The agreement, which is subject to due diligence and regulatory approval, is seen as a reaction to the launch early next year of the new 2M and Ocean Three (O3) alliances, in particular, when towage contracts will come under the microscopes of carriers keen to reduce unit costs at every turn.
In theory, the carriers will keep their respective contracts with tug operators, but in practice the alliance focus on driving down costs will oblige the individual procurements teams to look at all options for harbour towage, which usually means the lowest common denominator prevails.
Explaining the rationale behind the joint-venture, Kotug chief executive Ard-Jan Kooren said: “The combined operation will allow us to meet the increasing demands of our international joint clients.”
Mr Kooren added: “In a market that is consolidating, we can offer competitive services against the highest operational and safety standards within the industry.”
Meanwhile, SMIT parent, Royal Boskalis said: “By joining forces opportunities are created to achieve cost and market synergies as well as a more efficient capital structure.”
Kotug moved into the UK market last year establishing its UK office at London Gateway to pitch initially for the new container port’s towage business.
It had some success, capturing the SAECS towage contract in October 2013 for London Gateway’s maiden liner service. However, a year later at a reception in London to celebrate its first year of operation, the mood was rather less upbeat due to the limited success it had had with other London Gateway customers.
For instance, the big coup made by London Gateway of signing Tilbury’s biggest container line – Hamburg Sud – saw its first ship helped to the berth by a Switzer tug.
Switzer, an AP Moeller Maersk subsidiary, is dominant at the UK’s biggest container port at Felixstowe and was clearly not prepared to roll over and lose all of its River Thames harbour towage business to Kotug.

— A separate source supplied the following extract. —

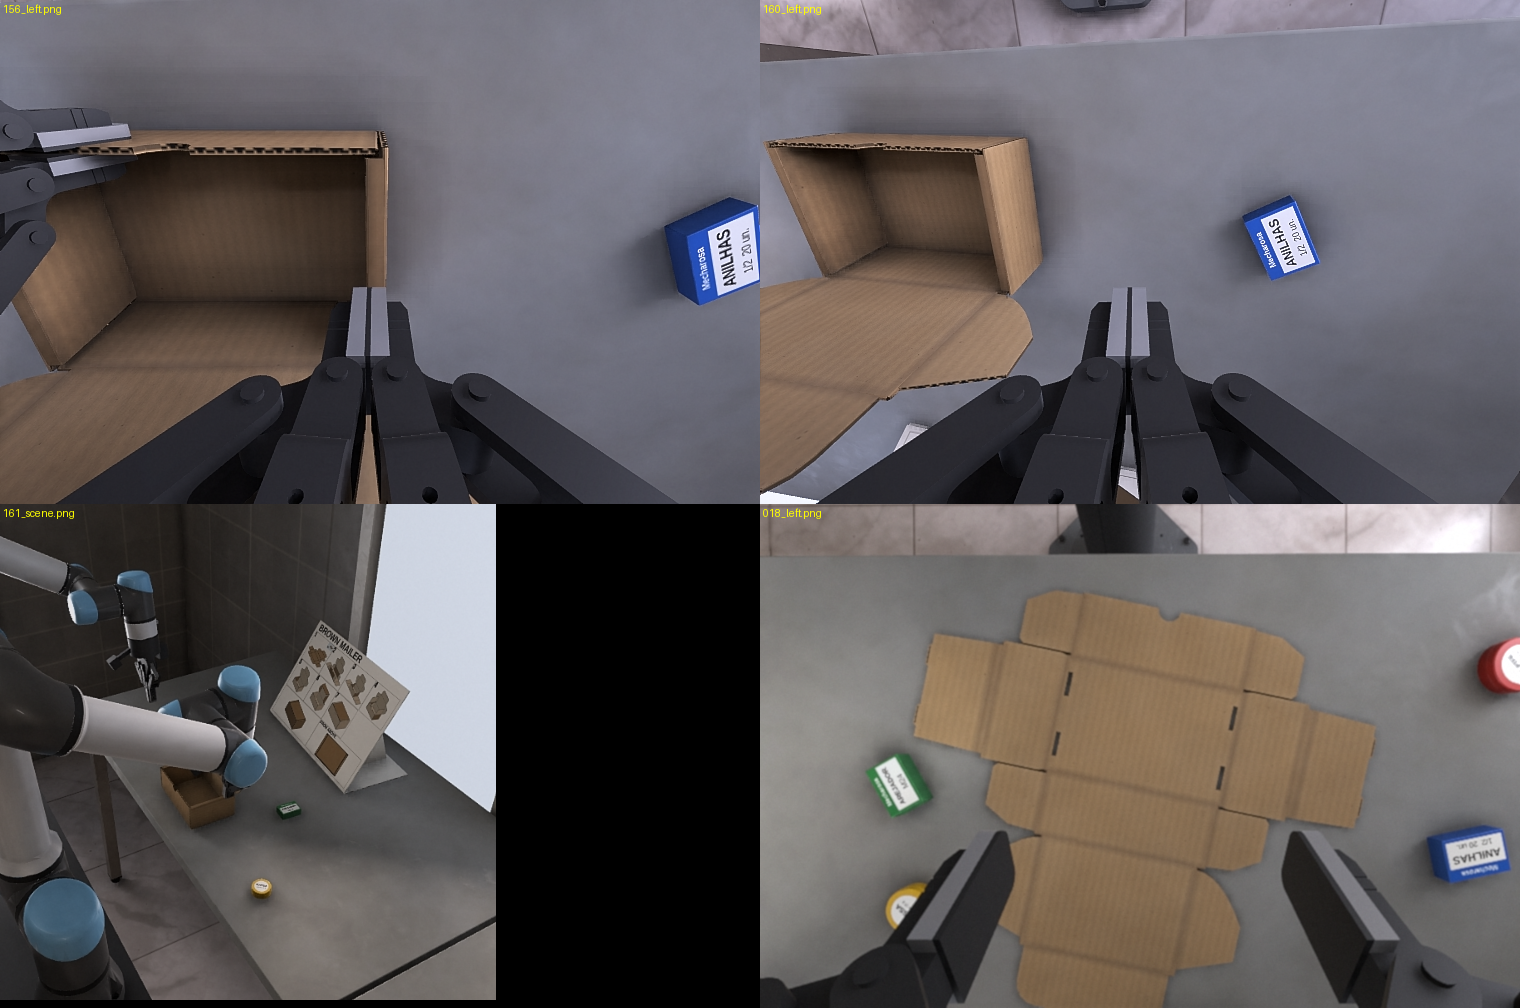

During presentations made by Kotug executives at the recent reception there was an acceptance that customers and potential customers were disappointed that it had not stationed more tugs on the Thames, so it would appear that the co-operation with SMIT will allow for fiercer competition with Switzer for UK towage contracts.
Meanwhile, the European Commission anti-trust teams have diversified from their focus on ocean carriers and freight forwarders to look at carriers’ service providers.
Although it remains unconfirmed by EC competition authorities, dawn raids were reported to have taken place in late November and early December by Dutch and German anti-trust squads on around six towage and salvage companies.
Given the highly competitive nature of harbour towage business it will be interesting to see whether the EC finds any evidence of collusion between the tug operators, while the proposed merger between Kotug and SMIT could raise monopoly concerns.